Dr. Korb presented the idea of his military cuts in October within days of Sen Coburn's Medicare and domestic cut package. But the TTLM "Porkbusters" effort apparently will have none of that. Only domestic programs are attacked in their database they've set up. Yet just that one Marine-killing Osprey program costs more than all of the pork identified in that database put together. So is "porkbusters" just a right wing framing campaign against domestic spending, or are they serious about actually trimming bigtime wasteful spending? It will be very interesting if Korb's recommendations ever makes it on the "Porkbusters" site.

Putting Porkbusters to the Test

In the aftermath of a wonderful Thanksgiving celebration, I was poking around the blogosphere and came across a growing site called "The Truth Laid Bear", which styles itself as a "fully developed portal to the blogosphere". It's pretty impressive too, with something like 7K visits per day and close to 50,000 blogs registered as part of the "TTLB Ecosystem". OK, so I registered my small blog with the group and was immediately branded an "Insignificant Microbe". Dudes, you might want to check with your publicist on the wisdom of that initial Out of the Box Experience.
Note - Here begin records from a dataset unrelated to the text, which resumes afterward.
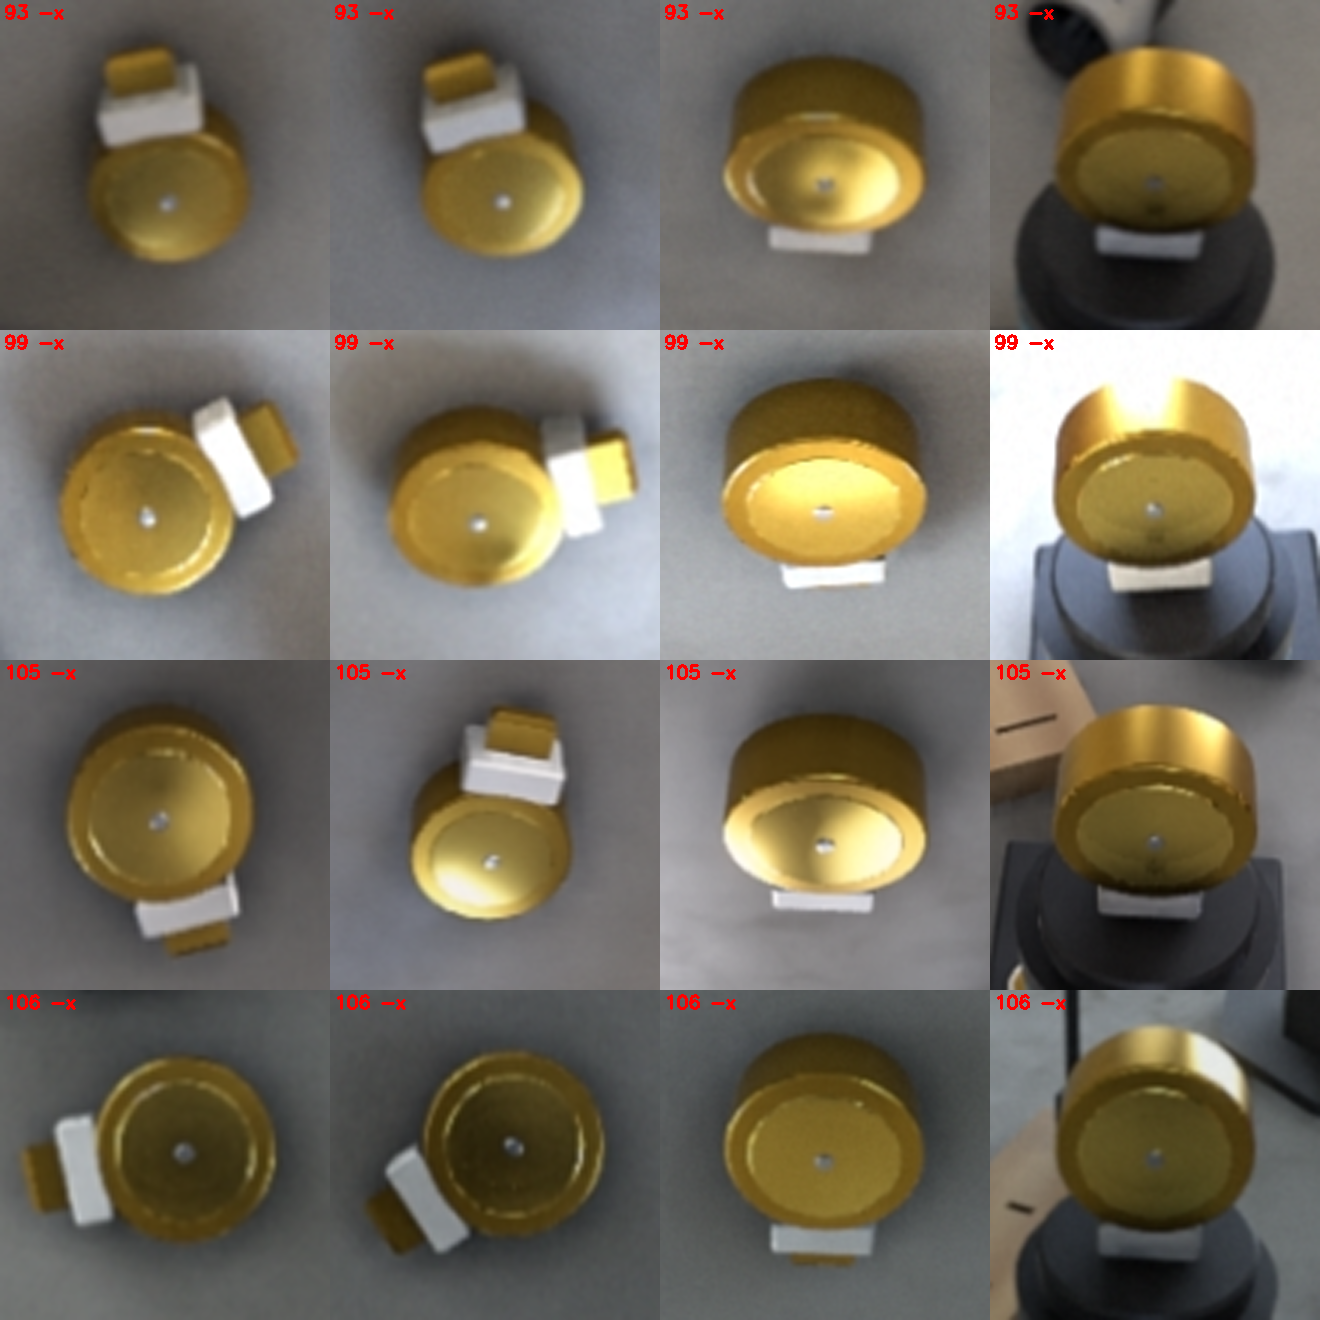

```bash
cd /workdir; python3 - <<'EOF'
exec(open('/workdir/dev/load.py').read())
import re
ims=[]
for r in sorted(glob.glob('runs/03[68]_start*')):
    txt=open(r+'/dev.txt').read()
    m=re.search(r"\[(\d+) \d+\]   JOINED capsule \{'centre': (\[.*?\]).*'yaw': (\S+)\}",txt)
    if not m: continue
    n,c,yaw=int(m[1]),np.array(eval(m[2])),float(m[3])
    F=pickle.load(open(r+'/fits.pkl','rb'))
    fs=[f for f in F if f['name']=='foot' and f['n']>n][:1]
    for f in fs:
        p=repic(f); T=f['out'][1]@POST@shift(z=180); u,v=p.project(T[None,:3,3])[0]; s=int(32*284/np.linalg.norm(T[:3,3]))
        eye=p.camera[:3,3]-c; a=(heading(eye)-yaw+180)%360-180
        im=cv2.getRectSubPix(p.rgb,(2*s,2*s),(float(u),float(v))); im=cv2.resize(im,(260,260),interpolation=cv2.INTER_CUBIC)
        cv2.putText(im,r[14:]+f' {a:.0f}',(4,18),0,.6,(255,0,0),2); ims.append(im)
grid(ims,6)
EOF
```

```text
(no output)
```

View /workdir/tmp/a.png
Subsequent scans by their software promoted me to "Slimy Mollusc". I feel so vindicated.

In any event it looks like a pretty nifty community to bop around in. One part of the site that drew my attention, being the hopeless would-be polysci wonk that I am, was a campaign called "Porkbusters". This brainchild of Instapundit is a great idea. It invites all bloggers to identify some particularly noisome example of government waste or pork and blog about it. We're also asked to pressure our Congresscritters to eliminate said pork forthwith. Porkbusters also promises to post each example on their site so that the whole community can share in the outrage.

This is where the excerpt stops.